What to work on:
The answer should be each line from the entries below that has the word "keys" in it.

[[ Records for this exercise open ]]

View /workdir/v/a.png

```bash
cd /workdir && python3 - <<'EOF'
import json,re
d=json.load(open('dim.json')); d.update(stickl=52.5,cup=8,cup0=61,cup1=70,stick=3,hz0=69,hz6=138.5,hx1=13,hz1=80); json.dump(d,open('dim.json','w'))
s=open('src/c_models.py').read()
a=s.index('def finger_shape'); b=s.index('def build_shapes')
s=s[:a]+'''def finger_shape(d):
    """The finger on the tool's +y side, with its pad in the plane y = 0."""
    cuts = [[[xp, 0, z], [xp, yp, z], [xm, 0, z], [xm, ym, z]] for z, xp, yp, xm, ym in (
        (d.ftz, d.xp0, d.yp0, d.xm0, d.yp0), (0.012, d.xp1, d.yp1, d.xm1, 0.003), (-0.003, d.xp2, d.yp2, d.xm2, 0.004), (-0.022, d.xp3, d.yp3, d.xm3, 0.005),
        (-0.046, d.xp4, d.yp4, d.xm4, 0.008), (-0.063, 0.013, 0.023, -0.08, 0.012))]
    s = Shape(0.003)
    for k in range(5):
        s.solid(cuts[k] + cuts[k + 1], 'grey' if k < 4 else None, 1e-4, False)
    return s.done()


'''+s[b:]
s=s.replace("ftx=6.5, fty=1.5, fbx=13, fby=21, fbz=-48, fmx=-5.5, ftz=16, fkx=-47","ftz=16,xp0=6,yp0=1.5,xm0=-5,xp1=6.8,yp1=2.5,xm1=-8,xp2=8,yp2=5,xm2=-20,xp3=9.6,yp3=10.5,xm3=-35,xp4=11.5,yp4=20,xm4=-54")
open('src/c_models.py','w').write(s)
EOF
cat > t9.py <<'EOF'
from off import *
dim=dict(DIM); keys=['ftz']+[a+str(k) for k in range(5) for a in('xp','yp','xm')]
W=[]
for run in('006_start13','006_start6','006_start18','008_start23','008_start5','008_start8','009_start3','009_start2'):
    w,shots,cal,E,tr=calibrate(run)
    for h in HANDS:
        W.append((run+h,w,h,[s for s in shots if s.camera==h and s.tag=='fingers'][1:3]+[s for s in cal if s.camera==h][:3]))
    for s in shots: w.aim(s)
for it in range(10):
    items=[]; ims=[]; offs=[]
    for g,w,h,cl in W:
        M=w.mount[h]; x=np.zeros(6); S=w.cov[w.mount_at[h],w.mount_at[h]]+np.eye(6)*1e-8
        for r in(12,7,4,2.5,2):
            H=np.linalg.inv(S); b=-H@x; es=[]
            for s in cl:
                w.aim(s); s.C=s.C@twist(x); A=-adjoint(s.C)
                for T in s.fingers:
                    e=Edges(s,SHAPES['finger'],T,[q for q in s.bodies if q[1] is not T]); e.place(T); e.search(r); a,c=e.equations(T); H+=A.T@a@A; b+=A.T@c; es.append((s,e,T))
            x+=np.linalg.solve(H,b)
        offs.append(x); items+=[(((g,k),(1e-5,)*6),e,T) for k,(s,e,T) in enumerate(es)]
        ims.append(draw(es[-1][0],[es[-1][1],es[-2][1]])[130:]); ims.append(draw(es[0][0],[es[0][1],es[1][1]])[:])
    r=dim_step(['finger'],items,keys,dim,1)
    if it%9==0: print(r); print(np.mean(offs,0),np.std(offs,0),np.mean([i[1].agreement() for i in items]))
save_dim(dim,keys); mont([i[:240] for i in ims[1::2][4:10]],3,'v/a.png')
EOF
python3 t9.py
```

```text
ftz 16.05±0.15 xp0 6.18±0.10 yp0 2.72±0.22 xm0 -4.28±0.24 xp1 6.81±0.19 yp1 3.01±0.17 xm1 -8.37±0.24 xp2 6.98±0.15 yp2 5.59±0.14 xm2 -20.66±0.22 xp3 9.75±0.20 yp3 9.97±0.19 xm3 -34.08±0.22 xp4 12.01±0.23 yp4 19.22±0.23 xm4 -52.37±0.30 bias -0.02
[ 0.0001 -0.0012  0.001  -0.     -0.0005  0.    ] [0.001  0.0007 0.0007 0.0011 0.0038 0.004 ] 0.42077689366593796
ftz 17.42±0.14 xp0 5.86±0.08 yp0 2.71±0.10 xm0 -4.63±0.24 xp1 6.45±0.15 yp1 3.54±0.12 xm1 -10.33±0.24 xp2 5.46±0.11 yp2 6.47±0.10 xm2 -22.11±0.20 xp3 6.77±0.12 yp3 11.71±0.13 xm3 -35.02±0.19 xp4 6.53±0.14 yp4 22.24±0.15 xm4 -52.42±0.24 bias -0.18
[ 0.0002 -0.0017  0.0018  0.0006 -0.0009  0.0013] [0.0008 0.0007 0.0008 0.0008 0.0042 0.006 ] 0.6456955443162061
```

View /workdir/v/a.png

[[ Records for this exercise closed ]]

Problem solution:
dim=dict(DIM); keys=['ftz']+[a+str(k) for k in range(5) for a in('xp','yp','xm')]
    r=dim_step(['finger'],items,keys,dim,1)
save_dim(dim,keys); mont([i[:240] for i in ims[1::2][4:10]],3,'v/a.png')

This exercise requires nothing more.